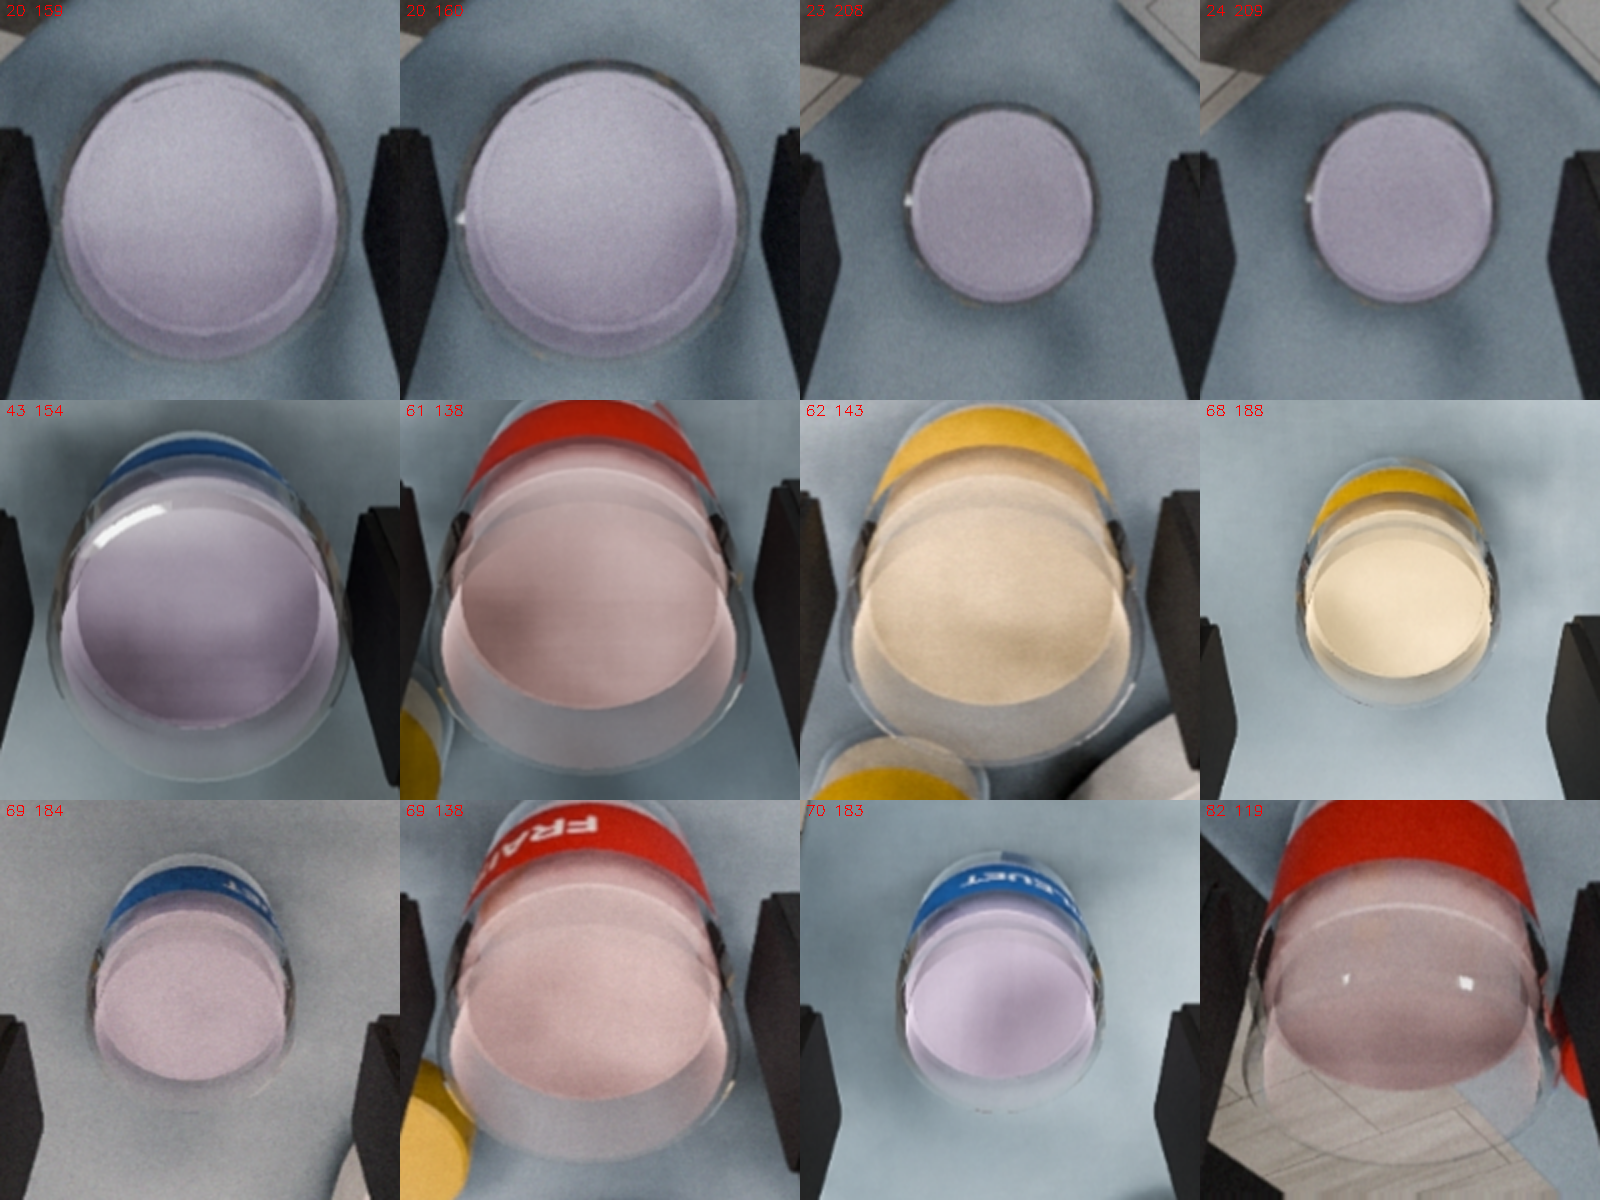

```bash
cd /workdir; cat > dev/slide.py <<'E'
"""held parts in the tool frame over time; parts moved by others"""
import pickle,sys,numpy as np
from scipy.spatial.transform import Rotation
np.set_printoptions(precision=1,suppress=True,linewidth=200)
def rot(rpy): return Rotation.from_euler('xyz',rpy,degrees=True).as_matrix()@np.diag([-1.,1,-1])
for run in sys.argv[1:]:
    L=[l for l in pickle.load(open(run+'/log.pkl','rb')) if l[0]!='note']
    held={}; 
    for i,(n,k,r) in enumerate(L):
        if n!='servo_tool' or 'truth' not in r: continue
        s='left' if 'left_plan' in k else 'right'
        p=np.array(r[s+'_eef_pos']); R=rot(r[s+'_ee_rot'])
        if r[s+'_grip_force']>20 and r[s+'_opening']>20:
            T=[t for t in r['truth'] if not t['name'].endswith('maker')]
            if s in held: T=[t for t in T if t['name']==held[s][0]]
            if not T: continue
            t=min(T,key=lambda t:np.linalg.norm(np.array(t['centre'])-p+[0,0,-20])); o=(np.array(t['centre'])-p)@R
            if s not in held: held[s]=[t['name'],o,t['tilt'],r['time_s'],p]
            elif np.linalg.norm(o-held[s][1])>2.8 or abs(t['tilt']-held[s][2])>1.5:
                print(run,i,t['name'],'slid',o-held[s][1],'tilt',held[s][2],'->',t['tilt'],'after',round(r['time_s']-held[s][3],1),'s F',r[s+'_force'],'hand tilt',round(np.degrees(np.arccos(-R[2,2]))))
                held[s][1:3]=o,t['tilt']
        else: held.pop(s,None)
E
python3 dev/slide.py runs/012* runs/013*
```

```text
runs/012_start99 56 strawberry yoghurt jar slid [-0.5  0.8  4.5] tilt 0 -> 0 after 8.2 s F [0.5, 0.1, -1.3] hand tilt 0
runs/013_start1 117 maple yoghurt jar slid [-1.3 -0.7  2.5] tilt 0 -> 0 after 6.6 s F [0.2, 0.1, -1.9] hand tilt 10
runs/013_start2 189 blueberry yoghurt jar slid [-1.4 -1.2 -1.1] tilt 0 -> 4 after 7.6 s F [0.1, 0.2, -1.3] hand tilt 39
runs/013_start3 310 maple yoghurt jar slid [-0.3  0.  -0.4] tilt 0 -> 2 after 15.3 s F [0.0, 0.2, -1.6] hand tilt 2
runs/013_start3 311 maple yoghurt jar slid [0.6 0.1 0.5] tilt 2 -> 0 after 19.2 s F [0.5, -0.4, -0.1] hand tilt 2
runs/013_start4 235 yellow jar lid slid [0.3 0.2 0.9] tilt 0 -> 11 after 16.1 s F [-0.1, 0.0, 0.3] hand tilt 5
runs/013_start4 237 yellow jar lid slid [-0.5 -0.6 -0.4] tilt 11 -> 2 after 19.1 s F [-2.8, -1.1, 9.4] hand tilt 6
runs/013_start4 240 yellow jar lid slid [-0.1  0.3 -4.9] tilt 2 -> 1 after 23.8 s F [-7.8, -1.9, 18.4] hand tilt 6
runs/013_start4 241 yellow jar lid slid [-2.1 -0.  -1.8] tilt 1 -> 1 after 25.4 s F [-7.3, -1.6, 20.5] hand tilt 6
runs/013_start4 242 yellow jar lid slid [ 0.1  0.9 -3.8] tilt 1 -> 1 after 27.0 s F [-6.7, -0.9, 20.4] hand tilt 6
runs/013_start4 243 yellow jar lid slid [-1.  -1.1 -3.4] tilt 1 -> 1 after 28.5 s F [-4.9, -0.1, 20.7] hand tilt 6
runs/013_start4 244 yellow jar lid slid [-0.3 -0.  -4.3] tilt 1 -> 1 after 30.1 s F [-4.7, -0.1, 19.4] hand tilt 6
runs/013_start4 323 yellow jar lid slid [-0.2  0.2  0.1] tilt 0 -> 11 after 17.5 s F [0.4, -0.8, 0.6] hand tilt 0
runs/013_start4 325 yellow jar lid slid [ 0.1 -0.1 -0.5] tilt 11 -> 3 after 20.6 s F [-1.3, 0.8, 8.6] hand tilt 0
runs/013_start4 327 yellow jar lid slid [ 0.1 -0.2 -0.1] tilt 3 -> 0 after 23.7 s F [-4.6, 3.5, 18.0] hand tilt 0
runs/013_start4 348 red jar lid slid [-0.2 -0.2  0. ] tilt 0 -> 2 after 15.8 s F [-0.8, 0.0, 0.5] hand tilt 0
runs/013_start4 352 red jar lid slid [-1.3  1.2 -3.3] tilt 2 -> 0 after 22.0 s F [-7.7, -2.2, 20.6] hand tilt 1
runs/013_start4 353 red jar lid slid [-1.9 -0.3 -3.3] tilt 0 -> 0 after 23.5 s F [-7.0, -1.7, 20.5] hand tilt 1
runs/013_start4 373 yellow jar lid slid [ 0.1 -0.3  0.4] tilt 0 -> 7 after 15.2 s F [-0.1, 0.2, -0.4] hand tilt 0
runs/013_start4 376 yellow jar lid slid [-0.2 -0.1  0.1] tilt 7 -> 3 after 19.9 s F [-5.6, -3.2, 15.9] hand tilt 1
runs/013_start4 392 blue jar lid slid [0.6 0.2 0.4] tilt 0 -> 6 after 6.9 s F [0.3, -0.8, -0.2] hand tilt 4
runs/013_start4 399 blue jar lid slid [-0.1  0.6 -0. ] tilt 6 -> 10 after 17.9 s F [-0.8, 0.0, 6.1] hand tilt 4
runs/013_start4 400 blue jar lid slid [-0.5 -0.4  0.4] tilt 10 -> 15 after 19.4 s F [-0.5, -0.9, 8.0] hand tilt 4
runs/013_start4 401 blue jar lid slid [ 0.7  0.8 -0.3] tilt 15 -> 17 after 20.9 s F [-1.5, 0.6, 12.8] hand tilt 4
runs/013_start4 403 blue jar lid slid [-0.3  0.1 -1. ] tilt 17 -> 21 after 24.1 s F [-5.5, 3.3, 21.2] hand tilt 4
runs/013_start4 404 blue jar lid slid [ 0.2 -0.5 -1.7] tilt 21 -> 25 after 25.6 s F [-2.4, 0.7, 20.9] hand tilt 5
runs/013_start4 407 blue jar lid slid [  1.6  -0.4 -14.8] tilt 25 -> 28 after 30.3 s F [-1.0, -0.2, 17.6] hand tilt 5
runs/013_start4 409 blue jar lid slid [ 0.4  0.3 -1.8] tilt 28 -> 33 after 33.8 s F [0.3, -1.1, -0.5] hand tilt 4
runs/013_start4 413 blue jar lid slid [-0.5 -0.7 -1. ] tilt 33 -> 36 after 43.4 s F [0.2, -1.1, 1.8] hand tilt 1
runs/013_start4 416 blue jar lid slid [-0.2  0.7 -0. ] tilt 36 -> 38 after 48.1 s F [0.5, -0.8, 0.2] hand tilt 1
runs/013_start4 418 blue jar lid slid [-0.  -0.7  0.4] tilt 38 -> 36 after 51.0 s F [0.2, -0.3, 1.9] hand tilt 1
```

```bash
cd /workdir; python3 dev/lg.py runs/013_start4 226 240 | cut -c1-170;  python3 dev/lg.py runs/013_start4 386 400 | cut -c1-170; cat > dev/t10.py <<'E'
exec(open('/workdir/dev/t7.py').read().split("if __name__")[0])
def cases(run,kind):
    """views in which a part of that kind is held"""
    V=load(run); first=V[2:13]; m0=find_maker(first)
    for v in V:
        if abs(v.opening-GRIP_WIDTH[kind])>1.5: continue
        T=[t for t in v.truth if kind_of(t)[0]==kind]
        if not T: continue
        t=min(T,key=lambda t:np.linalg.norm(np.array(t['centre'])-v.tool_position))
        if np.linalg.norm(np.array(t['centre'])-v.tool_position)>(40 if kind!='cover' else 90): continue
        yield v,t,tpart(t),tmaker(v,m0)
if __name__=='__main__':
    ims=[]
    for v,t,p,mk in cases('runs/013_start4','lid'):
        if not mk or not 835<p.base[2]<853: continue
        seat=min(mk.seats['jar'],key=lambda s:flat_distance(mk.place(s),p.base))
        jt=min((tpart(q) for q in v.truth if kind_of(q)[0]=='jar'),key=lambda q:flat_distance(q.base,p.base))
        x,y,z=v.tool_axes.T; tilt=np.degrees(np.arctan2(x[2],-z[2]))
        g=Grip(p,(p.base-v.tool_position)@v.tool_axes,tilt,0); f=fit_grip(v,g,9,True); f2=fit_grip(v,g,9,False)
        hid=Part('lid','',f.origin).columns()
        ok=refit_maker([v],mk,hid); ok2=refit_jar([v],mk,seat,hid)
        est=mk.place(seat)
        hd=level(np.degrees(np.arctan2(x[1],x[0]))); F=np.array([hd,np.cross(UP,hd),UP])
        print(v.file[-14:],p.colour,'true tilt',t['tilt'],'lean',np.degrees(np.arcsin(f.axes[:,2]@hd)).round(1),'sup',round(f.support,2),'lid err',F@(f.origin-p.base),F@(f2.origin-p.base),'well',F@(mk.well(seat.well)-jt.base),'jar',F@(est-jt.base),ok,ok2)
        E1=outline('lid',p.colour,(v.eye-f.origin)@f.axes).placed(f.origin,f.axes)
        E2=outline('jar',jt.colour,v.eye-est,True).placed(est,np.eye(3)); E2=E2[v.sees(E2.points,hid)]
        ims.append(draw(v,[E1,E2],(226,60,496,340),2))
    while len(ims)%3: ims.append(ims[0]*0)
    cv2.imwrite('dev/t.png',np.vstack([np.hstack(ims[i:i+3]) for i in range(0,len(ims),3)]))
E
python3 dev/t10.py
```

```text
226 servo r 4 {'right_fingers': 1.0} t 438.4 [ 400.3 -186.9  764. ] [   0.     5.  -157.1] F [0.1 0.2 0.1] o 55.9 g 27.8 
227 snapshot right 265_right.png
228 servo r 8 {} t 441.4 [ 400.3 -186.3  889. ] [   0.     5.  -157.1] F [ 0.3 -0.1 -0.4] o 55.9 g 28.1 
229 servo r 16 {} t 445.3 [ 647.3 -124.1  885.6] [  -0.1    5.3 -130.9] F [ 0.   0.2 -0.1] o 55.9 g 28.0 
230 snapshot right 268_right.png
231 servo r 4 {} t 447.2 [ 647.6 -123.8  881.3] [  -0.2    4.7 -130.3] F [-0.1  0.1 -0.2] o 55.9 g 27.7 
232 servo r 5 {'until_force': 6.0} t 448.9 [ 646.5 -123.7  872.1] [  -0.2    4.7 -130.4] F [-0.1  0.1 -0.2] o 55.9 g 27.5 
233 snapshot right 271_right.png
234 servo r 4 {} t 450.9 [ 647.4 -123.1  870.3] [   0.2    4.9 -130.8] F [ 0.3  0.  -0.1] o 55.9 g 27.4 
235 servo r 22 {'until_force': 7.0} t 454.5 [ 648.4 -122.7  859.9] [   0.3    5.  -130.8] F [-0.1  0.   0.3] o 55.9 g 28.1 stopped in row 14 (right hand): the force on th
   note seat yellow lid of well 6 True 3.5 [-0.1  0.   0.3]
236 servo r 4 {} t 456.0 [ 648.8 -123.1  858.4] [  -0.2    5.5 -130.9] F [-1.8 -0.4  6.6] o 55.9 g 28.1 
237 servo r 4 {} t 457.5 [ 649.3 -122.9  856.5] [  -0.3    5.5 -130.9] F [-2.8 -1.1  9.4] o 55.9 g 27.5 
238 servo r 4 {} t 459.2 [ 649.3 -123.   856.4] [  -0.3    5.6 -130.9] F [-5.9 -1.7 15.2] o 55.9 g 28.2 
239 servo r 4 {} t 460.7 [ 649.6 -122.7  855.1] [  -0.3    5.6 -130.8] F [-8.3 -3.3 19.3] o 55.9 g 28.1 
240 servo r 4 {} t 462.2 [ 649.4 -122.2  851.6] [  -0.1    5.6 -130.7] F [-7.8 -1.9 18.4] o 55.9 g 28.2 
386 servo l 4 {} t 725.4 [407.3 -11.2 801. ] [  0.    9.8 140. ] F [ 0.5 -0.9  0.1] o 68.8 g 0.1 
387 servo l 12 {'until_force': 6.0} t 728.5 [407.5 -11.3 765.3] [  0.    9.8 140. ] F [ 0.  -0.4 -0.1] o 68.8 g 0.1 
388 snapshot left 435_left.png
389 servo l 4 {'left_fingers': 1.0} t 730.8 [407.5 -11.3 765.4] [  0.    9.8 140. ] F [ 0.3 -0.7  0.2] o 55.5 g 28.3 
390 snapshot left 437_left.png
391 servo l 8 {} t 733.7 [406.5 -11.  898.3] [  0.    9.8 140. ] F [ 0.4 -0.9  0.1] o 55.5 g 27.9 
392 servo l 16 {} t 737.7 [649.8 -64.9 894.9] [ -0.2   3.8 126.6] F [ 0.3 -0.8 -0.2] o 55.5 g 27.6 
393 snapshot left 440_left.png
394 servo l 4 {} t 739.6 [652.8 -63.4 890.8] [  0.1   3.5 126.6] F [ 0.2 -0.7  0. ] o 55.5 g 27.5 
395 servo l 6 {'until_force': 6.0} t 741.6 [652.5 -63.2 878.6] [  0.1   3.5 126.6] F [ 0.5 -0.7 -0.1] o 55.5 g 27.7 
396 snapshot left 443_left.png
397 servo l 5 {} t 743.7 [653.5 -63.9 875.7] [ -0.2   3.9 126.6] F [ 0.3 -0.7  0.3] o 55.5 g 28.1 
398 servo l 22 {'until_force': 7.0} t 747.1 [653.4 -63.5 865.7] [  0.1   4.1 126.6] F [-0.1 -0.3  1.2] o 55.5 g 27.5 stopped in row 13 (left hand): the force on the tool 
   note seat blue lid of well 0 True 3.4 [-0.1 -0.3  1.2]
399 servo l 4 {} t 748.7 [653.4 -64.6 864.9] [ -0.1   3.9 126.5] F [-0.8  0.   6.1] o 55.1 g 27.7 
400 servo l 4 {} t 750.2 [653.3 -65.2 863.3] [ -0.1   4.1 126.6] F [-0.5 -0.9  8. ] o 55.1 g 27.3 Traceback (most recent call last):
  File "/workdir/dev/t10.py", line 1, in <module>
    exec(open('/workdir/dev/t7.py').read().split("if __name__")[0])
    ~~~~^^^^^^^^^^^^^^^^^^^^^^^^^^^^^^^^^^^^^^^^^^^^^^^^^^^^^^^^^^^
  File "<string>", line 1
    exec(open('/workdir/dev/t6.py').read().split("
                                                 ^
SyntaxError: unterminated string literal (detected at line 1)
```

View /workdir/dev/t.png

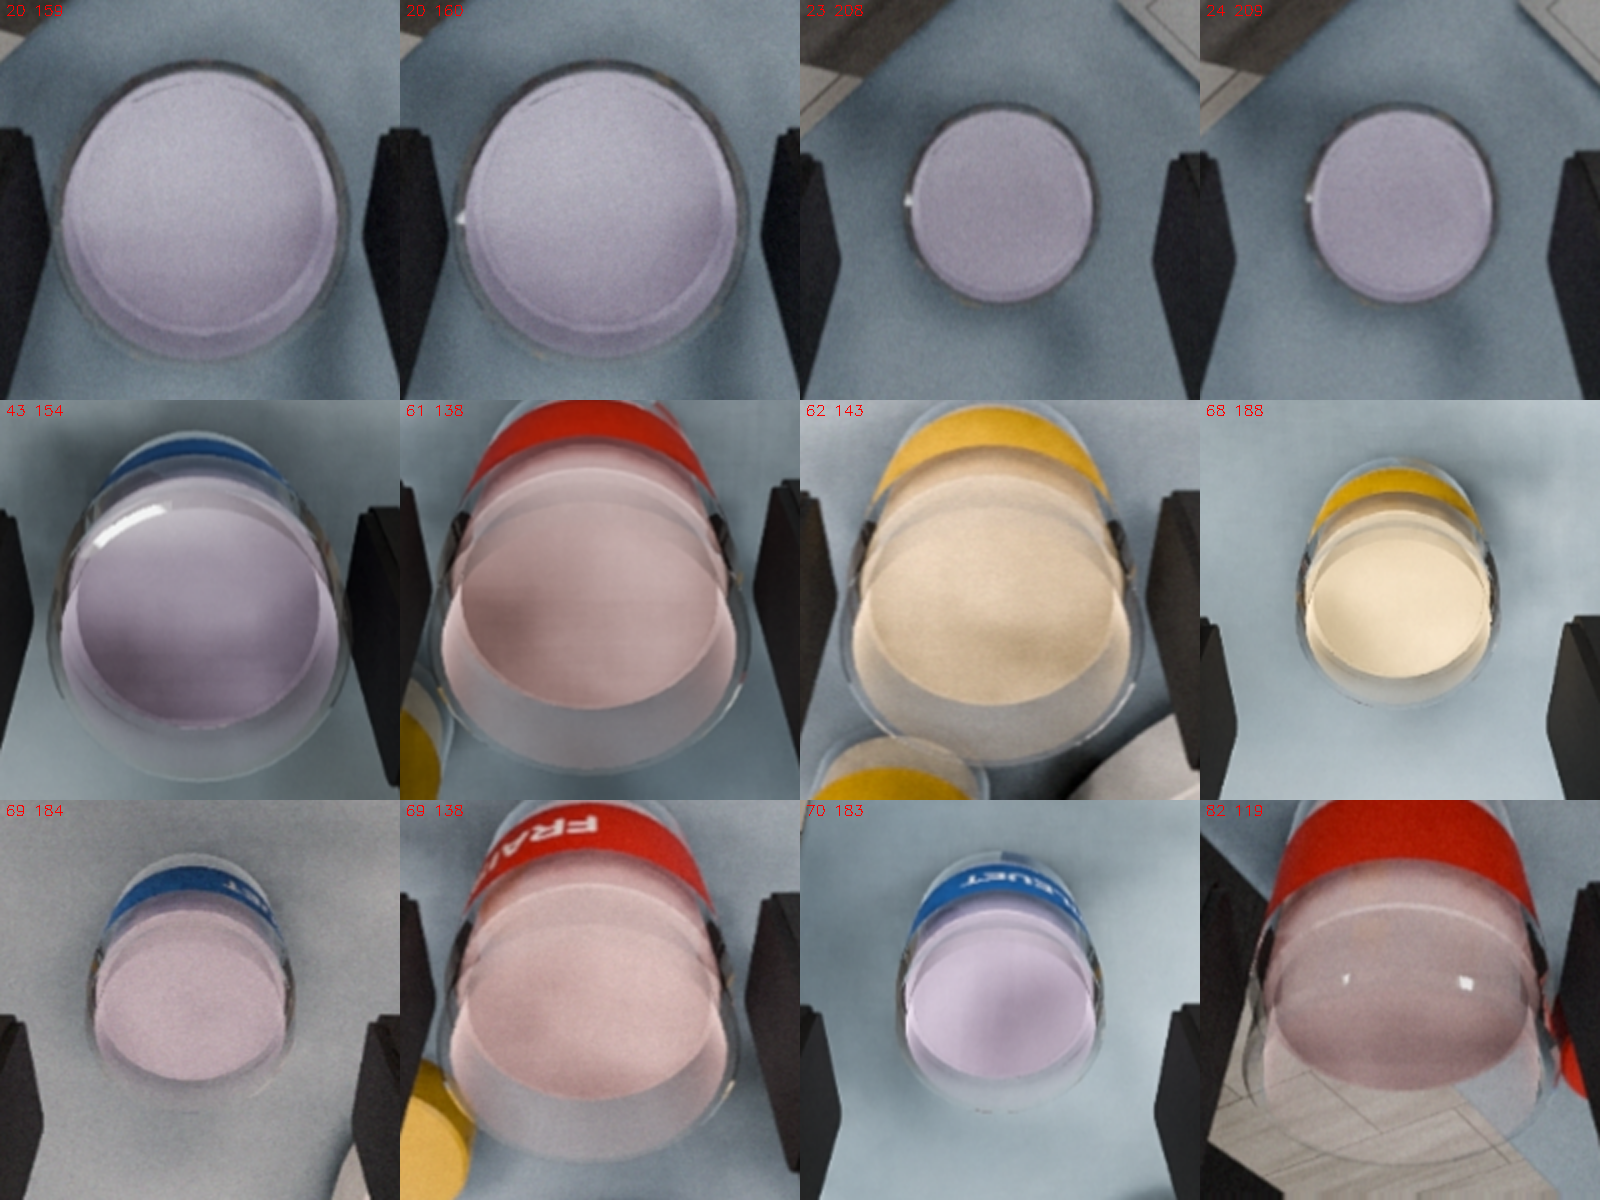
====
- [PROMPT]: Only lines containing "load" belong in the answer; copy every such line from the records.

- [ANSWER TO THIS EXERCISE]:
    L=[l for l in pickle.load(open(run+'/log.pkl','rb')) if l[0]!='note']
    V=load(run); first=V[2:13]; m0=find_maker(first)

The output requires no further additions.